Нуофер пришел, однако просьбу Арона стать перед камерой поначалу испуганно отверг. С какой стати пригласили его, а не жену? Образованный человек все же не так робеет перед публикой. По ходу дела выяснилось, однако, что семье Нуоферов до зарезу нужны деньги. Когда они переселились к Мико, им пришлось обзавестись кое-чем из мебели, и, хотя покупать старались вещи подержанные, Нуоферы задолжали две с половиной тысячи форинтов.
Когда режиссер предложил ему эту сумму, Нуофер согласился выступить. Беда только, что его застали врасплох, сказал Нуофер, он не готовился к выступлению, спецовку и ту не успел переодеть. Для передачи это несущественно, успокоили его, так даже получится естественнее.
— А сейчас мы попросим Шандора Нуофера рассказать нашим телезрителям, не слишком ли обременителен для них с супругой уход за больной Мико.
— Хлопот за хворой, конечно, хватает, но мы это наперед знали, когда подписывали договор об опеке.
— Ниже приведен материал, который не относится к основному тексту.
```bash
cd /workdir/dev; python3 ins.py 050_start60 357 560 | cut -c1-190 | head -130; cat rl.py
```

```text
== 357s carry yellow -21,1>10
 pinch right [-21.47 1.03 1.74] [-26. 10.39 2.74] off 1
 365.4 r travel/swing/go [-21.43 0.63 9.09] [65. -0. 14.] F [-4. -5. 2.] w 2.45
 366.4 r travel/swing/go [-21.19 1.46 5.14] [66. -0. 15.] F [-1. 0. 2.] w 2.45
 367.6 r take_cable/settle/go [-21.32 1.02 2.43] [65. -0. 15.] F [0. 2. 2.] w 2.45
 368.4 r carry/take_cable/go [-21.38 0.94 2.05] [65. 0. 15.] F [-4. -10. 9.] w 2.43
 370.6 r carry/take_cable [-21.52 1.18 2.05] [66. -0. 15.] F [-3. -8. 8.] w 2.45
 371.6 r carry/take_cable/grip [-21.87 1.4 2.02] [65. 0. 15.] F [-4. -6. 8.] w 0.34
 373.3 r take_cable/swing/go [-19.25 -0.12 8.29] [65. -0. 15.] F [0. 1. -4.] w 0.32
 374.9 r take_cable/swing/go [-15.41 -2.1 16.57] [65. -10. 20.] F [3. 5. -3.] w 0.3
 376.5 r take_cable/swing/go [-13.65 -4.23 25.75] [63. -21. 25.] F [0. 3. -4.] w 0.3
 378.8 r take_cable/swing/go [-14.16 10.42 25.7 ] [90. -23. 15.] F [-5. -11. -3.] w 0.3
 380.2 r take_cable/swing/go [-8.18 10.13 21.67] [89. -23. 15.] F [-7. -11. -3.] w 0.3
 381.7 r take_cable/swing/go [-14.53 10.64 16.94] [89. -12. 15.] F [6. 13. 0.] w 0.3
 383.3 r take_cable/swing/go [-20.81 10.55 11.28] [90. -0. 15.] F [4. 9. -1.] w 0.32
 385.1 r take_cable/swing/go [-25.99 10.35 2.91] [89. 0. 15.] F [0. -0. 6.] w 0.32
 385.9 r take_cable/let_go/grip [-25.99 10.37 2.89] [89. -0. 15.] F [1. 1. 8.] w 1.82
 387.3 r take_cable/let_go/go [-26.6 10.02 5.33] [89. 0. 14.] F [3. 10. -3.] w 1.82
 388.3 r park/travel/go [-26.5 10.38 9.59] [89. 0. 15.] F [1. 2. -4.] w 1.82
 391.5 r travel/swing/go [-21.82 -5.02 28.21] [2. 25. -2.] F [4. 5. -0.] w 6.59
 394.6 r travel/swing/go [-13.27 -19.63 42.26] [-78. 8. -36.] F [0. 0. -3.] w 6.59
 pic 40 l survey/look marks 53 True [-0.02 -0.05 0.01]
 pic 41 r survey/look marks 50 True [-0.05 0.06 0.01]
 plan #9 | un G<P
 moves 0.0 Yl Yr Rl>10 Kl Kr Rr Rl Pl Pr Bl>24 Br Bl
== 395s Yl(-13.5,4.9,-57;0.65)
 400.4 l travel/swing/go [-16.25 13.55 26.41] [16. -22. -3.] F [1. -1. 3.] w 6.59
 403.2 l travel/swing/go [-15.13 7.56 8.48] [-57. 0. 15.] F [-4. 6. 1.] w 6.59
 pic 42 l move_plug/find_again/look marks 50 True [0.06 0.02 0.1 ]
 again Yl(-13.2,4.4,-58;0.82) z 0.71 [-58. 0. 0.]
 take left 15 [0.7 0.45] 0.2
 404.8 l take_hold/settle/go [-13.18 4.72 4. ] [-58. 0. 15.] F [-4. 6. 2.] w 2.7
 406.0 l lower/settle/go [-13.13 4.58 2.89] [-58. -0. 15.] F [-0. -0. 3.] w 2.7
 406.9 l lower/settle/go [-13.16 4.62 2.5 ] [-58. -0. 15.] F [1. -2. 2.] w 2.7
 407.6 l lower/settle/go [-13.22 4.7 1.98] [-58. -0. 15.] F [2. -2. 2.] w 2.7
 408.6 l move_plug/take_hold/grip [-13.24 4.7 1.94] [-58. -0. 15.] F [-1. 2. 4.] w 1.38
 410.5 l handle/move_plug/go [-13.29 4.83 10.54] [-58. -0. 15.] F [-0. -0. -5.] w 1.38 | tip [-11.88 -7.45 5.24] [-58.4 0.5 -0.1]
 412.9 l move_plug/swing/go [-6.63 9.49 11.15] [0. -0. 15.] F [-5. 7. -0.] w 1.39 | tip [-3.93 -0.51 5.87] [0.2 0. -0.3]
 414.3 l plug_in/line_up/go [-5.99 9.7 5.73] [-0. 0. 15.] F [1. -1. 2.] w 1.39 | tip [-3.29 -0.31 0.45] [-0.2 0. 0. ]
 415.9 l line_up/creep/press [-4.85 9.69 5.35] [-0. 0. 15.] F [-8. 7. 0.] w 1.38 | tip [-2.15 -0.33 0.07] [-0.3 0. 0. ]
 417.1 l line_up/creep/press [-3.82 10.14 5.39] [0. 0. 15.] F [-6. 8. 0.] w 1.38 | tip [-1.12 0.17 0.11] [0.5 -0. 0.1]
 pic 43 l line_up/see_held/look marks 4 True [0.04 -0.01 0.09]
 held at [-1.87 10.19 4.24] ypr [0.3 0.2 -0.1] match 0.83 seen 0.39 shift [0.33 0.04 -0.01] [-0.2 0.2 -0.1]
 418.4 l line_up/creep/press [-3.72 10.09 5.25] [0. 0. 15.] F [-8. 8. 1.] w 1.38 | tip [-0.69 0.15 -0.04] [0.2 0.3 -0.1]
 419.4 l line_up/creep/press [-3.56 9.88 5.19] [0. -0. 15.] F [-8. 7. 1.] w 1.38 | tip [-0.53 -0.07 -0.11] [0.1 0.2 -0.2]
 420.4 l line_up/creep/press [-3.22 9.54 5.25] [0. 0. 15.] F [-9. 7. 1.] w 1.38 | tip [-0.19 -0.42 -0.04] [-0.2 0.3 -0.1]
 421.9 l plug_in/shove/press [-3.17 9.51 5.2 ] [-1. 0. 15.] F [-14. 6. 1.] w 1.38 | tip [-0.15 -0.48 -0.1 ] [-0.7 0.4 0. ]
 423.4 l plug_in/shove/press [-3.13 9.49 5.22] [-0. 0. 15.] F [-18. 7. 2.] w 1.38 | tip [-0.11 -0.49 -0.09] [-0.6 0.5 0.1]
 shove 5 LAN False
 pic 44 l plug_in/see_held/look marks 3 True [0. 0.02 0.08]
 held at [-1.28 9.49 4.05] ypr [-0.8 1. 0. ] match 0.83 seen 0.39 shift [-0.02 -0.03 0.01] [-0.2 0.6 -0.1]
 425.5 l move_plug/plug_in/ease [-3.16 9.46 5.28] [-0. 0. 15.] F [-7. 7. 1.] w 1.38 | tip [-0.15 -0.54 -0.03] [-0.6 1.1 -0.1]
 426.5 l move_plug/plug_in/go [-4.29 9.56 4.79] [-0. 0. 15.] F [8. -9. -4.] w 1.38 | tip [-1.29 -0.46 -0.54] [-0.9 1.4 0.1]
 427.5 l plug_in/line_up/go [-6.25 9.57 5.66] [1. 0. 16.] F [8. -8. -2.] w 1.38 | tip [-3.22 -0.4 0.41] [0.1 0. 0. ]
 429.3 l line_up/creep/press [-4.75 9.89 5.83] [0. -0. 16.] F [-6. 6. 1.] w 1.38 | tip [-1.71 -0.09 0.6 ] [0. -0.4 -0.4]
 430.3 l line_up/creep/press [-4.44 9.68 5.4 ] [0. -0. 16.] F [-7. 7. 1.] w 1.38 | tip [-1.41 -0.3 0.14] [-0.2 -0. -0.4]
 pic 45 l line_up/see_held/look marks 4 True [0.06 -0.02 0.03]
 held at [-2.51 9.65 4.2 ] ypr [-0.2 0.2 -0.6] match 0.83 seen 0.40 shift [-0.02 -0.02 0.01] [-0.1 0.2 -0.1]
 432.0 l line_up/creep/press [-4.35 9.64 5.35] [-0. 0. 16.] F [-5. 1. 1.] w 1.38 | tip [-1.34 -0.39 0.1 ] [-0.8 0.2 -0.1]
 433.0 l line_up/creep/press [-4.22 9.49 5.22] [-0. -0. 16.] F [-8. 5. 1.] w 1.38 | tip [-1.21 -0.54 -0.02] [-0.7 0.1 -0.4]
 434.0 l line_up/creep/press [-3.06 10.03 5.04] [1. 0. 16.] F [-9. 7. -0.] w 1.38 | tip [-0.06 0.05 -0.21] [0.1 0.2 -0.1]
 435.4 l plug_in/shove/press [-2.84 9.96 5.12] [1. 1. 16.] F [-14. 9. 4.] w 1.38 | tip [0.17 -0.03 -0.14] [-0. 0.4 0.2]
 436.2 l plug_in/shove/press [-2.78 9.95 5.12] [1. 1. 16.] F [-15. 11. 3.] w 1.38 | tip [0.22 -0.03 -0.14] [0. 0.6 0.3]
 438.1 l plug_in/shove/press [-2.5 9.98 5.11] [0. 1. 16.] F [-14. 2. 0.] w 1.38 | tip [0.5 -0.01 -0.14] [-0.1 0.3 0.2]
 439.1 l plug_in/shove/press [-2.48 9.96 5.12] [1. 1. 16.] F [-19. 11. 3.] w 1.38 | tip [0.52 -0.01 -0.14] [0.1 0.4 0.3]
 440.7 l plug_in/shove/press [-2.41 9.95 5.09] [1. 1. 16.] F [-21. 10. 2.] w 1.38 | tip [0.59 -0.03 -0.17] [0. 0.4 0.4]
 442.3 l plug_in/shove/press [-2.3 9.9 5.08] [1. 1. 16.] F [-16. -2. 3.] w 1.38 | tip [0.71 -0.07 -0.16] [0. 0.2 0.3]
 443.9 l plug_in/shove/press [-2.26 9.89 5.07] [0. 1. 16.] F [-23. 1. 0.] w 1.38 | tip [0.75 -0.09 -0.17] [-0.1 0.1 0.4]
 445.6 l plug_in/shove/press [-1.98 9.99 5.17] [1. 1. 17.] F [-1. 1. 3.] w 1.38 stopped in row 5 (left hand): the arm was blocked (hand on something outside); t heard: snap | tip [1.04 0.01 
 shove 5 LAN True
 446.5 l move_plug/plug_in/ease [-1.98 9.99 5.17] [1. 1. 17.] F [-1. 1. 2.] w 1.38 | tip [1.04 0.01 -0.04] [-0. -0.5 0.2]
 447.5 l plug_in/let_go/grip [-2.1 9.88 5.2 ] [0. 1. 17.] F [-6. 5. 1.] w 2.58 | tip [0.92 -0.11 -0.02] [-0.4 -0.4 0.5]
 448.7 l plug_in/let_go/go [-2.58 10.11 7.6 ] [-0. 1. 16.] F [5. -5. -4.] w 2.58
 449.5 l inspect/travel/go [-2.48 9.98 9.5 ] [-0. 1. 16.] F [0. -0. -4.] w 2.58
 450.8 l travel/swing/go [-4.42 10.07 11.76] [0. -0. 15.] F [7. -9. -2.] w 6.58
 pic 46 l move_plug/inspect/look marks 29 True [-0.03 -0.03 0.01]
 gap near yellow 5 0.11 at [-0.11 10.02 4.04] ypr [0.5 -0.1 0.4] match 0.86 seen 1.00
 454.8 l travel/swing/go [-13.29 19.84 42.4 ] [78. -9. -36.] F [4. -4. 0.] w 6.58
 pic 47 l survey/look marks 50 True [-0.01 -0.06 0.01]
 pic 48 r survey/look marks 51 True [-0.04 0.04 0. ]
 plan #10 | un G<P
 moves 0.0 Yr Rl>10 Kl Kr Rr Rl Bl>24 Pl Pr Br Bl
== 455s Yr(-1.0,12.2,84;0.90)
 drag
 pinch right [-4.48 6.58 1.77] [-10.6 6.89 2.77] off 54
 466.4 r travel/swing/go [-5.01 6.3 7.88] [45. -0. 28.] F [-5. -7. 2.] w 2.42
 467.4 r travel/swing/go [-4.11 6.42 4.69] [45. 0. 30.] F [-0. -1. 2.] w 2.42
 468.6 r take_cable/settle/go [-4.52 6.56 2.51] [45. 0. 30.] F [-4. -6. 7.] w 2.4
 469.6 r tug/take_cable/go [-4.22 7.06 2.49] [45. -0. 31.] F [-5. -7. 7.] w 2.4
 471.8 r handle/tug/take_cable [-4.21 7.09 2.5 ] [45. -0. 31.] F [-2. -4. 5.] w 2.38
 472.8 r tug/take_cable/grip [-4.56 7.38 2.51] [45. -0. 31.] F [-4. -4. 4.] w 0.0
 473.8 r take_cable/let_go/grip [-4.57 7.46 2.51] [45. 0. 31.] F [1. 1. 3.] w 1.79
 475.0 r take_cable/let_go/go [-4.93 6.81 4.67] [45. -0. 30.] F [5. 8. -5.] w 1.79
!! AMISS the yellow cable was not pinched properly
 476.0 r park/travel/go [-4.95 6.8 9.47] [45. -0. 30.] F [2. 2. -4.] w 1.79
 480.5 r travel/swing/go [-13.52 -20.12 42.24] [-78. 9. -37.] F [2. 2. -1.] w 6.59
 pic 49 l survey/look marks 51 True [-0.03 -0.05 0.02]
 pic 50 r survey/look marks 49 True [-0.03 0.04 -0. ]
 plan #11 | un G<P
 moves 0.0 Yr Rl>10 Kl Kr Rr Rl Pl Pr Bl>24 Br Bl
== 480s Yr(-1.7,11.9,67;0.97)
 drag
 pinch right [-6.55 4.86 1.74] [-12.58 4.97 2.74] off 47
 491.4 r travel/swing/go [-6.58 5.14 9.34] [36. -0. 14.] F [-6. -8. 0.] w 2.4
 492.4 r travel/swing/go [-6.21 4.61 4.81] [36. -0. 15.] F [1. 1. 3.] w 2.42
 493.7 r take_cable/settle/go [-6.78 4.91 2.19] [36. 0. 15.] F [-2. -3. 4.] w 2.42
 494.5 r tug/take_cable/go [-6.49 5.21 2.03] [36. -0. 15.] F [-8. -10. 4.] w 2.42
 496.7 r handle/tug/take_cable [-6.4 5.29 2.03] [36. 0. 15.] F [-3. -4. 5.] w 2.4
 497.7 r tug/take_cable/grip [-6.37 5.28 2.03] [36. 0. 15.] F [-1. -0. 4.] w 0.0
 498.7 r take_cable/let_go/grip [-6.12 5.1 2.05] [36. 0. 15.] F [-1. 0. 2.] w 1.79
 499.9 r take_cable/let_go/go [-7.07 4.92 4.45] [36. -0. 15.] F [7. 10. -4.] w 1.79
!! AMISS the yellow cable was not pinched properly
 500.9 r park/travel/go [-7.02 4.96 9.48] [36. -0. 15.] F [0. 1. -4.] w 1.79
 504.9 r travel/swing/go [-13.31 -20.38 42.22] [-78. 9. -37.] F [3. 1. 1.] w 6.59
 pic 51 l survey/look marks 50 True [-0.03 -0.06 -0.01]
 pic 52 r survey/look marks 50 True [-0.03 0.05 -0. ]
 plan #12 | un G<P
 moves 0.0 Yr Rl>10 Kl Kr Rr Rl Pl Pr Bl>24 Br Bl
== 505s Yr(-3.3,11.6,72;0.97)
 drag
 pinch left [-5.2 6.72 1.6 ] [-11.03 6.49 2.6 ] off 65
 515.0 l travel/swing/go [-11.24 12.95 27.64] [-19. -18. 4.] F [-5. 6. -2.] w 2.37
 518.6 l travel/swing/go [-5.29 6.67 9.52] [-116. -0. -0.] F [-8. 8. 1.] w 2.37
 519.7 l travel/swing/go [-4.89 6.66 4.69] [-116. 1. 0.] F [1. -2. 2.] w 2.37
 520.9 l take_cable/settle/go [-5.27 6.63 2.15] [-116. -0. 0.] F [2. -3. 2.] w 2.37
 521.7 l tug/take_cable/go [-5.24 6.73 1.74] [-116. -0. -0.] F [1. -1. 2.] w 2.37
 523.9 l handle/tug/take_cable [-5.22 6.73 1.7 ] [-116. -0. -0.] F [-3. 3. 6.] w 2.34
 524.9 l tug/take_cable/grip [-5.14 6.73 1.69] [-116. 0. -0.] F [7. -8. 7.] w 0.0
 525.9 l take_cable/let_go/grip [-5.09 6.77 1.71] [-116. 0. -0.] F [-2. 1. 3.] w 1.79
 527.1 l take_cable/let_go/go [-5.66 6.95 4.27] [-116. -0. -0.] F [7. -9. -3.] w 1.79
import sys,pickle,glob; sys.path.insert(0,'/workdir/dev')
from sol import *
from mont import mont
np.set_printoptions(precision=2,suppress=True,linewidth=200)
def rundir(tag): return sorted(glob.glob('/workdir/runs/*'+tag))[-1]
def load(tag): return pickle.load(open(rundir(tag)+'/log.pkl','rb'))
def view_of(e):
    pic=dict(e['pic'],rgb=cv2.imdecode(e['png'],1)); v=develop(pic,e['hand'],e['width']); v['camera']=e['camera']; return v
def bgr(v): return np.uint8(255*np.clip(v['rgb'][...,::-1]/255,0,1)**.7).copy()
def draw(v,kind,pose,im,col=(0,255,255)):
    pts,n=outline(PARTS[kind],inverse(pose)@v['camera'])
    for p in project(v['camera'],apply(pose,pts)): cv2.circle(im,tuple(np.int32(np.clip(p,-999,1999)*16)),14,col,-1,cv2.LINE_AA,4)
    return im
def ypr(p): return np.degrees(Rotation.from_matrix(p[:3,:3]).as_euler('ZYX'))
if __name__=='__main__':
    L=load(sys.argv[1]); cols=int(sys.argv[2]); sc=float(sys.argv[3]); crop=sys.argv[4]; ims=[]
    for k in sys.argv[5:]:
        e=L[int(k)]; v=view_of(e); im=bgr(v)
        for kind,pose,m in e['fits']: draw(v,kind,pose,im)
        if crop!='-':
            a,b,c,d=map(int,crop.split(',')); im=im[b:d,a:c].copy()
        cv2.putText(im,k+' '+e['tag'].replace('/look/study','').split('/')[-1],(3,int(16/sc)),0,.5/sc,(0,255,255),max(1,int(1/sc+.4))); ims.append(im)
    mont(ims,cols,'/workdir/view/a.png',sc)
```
Больше того, по правде сказать, мы и не думали не гадали, что нам попадется такая терпеливая больная. Не только мы ей помогаем, но и от нее нам тоже помощь выходит.
— Что вы этим хотите сказать?
— Сыну нашему она помогает. У него, видите ли, с ученьем худо, да нам, родителям, проследить за ним некогда. А Маришка боли свои перебарывает, и, как мальчонка приходит из школы, она уроки за ним проверяет. Теперь сын стал приносить сплошь хорошие отметки. Лишней работой по дому меня не запугаешь, а вот сын для меня — один свет в окошке. Страшно подумать, что нам с Маришкой расставаться придется, а уж какая жизнь потом нас ожидает, о том я даже с женой стараюсь не говорить.